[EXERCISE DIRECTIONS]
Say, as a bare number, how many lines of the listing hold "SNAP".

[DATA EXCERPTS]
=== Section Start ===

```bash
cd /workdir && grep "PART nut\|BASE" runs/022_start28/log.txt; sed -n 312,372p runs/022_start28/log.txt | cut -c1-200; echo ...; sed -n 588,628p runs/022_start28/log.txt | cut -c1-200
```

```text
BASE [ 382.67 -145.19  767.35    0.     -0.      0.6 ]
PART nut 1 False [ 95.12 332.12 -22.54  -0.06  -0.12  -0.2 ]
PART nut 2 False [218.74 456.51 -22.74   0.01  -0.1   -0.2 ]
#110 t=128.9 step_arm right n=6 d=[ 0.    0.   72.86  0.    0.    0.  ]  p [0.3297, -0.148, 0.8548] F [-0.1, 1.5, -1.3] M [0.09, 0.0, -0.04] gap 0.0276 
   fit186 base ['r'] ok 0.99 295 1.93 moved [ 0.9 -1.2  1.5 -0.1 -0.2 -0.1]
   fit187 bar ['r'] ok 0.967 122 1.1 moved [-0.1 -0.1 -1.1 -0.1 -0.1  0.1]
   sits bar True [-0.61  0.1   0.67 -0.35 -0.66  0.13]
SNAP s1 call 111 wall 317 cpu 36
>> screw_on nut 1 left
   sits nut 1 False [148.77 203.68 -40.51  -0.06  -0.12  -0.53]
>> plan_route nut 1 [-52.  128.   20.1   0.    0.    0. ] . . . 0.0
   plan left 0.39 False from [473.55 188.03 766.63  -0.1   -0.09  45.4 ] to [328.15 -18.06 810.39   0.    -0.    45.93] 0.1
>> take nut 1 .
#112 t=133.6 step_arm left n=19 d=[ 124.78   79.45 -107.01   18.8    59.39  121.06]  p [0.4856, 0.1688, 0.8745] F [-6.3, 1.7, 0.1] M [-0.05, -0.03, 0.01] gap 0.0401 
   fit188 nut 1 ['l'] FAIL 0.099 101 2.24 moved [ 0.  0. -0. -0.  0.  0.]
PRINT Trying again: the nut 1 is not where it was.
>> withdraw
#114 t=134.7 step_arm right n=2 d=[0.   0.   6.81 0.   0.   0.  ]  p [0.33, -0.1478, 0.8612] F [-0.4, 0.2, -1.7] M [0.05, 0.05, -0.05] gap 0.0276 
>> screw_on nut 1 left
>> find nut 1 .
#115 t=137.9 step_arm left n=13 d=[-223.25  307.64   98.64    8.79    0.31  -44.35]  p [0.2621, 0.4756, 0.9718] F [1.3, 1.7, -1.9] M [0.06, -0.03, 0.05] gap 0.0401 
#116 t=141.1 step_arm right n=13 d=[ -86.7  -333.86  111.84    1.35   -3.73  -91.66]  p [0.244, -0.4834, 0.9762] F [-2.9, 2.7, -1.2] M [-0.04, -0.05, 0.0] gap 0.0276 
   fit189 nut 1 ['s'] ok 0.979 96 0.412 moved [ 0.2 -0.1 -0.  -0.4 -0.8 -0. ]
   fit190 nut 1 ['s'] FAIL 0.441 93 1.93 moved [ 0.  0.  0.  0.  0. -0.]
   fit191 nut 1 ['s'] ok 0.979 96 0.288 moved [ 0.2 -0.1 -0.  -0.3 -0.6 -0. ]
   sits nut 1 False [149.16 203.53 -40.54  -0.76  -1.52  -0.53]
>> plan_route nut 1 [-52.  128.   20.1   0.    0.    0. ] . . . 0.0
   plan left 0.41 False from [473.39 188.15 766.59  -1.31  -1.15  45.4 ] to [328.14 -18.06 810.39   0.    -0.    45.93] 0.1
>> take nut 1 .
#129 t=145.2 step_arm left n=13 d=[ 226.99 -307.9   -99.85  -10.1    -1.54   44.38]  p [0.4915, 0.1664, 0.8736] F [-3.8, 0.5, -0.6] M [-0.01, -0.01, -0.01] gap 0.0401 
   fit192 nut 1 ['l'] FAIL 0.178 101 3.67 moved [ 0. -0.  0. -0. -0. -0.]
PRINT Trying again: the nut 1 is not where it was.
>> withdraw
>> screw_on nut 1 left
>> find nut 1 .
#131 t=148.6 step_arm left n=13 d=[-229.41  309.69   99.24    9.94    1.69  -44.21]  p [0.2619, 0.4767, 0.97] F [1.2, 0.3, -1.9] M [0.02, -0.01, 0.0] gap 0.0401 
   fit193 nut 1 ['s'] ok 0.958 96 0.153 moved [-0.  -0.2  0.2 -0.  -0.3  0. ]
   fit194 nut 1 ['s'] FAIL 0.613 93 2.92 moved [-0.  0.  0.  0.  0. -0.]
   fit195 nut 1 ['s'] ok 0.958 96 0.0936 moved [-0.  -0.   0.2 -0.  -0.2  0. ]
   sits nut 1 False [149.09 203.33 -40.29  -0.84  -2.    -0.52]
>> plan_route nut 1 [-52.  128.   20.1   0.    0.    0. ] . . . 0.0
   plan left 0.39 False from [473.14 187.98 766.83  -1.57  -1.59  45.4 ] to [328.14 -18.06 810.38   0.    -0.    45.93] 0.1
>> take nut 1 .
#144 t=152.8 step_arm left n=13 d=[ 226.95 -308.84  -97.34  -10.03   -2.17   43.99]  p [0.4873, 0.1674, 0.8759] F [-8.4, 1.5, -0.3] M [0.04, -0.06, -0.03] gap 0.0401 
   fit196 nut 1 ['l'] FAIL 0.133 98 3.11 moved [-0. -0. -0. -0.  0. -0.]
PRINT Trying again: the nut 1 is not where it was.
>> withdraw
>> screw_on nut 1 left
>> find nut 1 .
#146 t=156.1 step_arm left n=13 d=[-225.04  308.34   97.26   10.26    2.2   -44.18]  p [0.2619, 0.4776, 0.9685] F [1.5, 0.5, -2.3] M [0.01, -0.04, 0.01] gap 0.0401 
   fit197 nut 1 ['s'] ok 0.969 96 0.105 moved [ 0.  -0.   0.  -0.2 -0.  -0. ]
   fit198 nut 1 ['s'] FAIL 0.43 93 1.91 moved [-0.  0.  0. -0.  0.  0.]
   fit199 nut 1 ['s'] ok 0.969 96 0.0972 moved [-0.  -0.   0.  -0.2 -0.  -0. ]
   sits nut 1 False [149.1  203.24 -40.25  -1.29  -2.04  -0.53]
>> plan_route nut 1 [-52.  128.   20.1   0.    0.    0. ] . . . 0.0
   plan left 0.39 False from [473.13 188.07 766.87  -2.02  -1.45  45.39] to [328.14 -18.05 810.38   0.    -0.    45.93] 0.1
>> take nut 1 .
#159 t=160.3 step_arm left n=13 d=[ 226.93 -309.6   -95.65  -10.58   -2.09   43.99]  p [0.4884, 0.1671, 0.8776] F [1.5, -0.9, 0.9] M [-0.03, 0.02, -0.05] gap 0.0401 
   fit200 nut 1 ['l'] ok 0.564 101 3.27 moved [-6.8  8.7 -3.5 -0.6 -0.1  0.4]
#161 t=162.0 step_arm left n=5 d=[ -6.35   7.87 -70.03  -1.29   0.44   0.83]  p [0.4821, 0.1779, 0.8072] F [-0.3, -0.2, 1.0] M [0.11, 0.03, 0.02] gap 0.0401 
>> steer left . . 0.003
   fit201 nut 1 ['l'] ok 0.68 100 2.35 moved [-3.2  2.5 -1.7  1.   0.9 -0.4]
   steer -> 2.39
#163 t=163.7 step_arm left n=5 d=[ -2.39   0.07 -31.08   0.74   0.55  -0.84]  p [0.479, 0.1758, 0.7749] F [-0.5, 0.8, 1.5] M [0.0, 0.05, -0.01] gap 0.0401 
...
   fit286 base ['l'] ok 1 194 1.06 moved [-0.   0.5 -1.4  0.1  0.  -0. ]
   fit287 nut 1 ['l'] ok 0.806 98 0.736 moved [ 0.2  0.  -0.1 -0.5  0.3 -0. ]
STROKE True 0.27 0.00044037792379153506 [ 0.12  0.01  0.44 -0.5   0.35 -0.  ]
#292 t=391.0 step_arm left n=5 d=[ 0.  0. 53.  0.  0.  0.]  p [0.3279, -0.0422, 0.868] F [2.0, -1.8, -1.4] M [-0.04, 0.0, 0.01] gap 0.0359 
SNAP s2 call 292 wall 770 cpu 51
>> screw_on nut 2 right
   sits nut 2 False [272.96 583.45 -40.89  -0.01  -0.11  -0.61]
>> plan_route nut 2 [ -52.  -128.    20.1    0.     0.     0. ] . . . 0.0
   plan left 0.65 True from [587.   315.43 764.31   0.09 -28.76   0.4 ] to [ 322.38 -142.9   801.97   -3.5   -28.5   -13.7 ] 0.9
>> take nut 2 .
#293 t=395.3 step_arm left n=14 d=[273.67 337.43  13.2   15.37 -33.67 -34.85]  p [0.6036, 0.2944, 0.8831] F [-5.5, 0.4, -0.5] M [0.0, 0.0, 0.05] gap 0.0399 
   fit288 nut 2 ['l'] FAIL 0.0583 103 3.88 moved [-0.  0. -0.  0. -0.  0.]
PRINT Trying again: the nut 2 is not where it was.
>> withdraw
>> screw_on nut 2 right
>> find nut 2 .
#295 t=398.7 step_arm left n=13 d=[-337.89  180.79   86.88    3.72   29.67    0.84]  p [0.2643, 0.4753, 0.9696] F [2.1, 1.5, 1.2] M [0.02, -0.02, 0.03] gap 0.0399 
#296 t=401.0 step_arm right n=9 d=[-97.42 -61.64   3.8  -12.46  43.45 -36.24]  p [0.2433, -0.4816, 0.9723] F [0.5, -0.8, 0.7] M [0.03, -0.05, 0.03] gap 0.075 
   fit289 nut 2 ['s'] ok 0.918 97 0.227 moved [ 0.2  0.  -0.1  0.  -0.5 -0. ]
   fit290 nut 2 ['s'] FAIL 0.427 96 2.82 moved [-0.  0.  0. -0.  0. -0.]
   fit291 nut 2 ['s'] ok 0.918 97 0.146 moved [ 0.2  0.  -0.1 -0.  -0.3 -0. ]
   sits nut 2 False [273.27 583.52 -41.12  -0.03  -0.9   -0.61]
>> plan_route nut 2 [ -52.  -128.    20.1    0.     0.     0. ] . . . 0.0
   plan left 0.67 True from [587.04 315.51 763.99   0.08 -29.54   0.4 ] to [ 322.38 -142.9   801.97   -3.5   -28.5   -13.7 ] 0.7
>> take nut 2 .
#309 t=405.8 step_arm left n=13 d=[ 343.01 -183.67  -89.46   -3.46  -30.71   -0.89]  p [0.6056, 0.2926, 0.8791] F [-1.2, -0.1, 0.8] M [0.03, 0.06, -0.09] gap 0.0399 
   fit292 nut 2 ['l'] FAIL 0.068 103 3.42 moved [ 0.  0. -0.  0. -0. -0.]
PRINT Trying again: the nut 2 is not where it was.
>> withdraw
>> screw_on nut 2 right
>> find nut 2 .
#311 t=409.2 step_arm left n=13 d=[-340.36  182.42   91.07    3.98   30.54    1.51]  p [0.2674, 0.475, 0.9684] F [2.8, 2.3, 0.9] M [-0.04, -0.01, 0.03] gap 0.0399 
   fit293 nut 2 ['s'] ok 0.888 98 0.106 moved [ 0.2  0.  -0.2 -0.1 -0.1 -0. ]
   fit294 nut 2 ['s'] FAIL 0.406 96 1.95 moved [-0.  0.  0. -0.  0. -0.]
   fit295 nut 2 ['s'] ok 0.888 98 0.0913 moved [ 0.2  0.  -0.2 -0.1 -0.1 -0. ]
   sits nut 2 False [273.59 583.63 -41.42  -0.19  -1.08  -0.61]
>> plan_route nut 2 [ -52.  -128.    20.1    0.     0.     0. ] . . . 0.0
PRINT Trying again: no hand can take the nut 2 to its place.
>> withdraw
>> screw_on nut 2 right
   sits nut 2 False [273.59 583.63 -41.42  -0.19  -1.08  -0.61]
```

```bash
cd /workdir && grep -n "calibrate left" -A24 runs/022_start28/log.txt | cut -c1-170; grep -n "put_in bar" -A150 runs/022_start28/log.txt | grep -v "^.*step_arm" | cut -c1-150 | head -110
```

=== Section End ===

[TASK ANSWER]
2